Despite its hefty runtime, and the fact that it’s just one part of a four-movie set, Horizon – Chapter 1 is not a well-paced Old West saga, and I think that’s the key problem most viewers have. It either needed to be created in more concise chunks (like a TV series) that gave us unbroken screentime with only one or two groups of characters to understand their motivations, OR it needed to be less ambitious.
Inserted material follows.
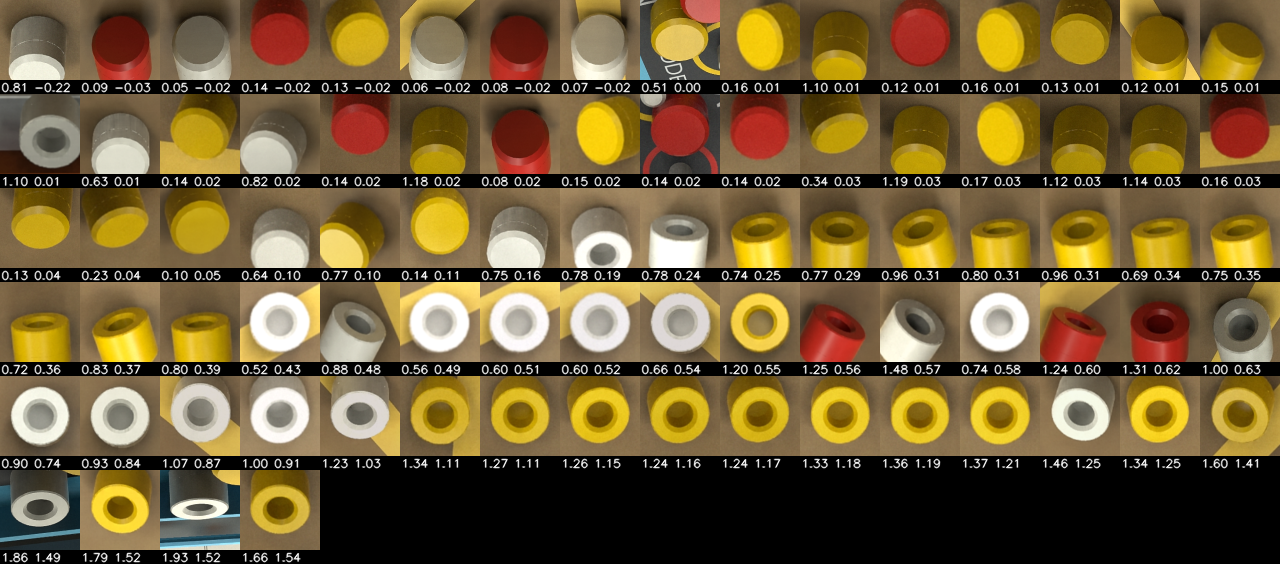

I’d prefer the former.
I easily sat through the four and a half hours of Dead Man’s Walk because it combined great pacing with enough time to become invested in the characters.
Horizon’s first instalment demands what feels like infinite patience from its audience, as it hurls into our faces character after character and subplot after subplot, without giving us enough time to breathe and enjoy this universe Costner created.
It’s also a bit too saccharine for Western fans who like the grit and realism of the true Old West, which is what it purports to capture. It’s a little more country, and modern audiences are little more rock ‘n roll. We don’t want a romanticized story, we want the director to trust us to digest the hard, honest facts and still love the overall picture. I’m not 100% in agreement with that preference, I just get that it could be contributing to the negative reviews.
I genuinely hope that the shortcomings are just the result of only being exposed to Horizon’s introductory chapter. Costner has also given us some of the genre’s best in Open Range. We know he’s a capable director, and he has such a love for Westerns.
Would I have preferred to binge an entire ‘season one’ of Horizon with more time for every single character over 10-12 episodes? Hell yes. But I will be at the theatre to see Chapter 2, whenever it comes out.